L'opposant ougandais et ancien candidat à la présidentielle Kizza Besigye a été écroué et inculpé d'incitation à la violence pour la seconde fois en un mois, a annoncé jeudi son avocat.

Critique historique du président Yoweri Museveni, Kizza Besigye, 66 ans, a récemment conduit plusieurs protestations contre la hausse du coût de la vie frappant l'Ouganda, comme l'ensemble du continent africain, en conséquence de la guerre en Ukraine.

Kizza Besigye, quatre fois candidat à la présidentielle, a été arrêté mardi une nouvelle fois pour incitation à la violence, une semaine après sa remise en liberté, a indiqué son avocat, Elias Lukwago.
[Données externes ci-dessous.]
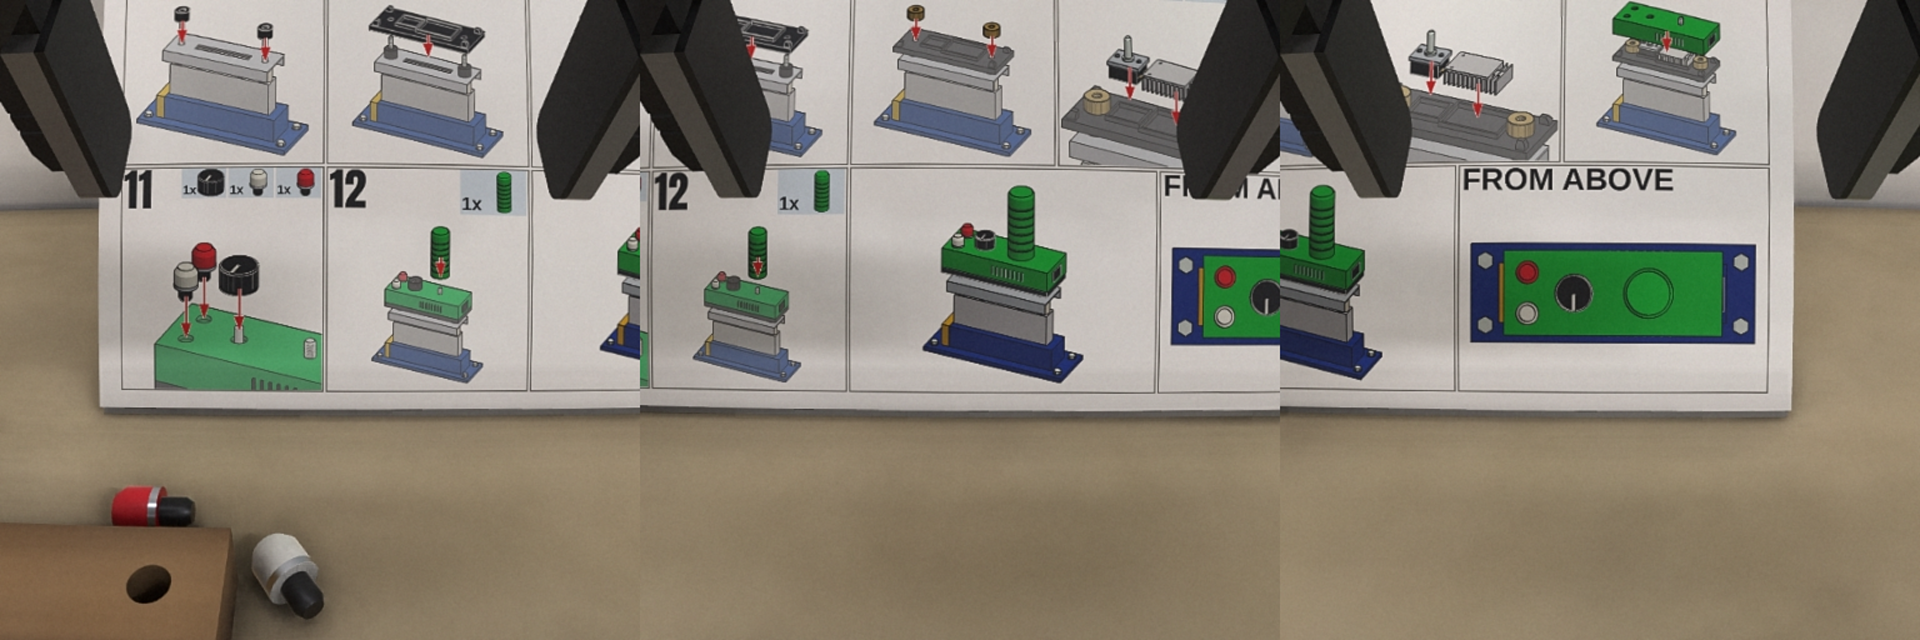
"Le Dr Besigye et son collègue Samuel Lubega Makaku ont comparu hier soir (mercredi) pour répondre des accusations d'incitation à la violence et ont été écroués", a expliqué l'avocat. Samuel Lubega Makaku est également un ancien candidat à la présidentielle en Ouganda.

"C'est une parodie de justice. Ils ont été présentés dans la soirée et le magistrat savait qu'il n'était pas possible de présenter une demande de libération sous caution", a ajouté l'avocat.

Arrêté le mois dernier pour le même motif, Kizza Besigye a été libéré sous caution la semaine dernière et devait comparaitre jeudi devant la cour dans cette première affaire.

Le président ougandais Yoweri Museveni a pour l'instant refusé de répondre aux demandes de l'opposition visant notamment à soulager la pression fiscale exercée sur les 45 millions d'Ougandais.

La semaine dernière, le leader de l'opposition ougandaise Bobi Wine a dénoncé l'achat par le gouvernement de limousines pour la présidente du parlement et son adjoint et reproché au président de ne pas "donner la priorité aux souffrances des Ougandais".

Kizza Besigye avait jugé "scandaleux" l'achat de ces deux limousines pour 2,4 milliards de shillings, environ 600 000 euros.

Dans son discours à la Nation annuel la semaine dernière, le président Museveni avait affirmé que "baisser les taxes, notamment sur les importations, serait suicidaire, car cela inciterait le peuple à acheter de manière inconsidérée et épuiserait nos réserves de change".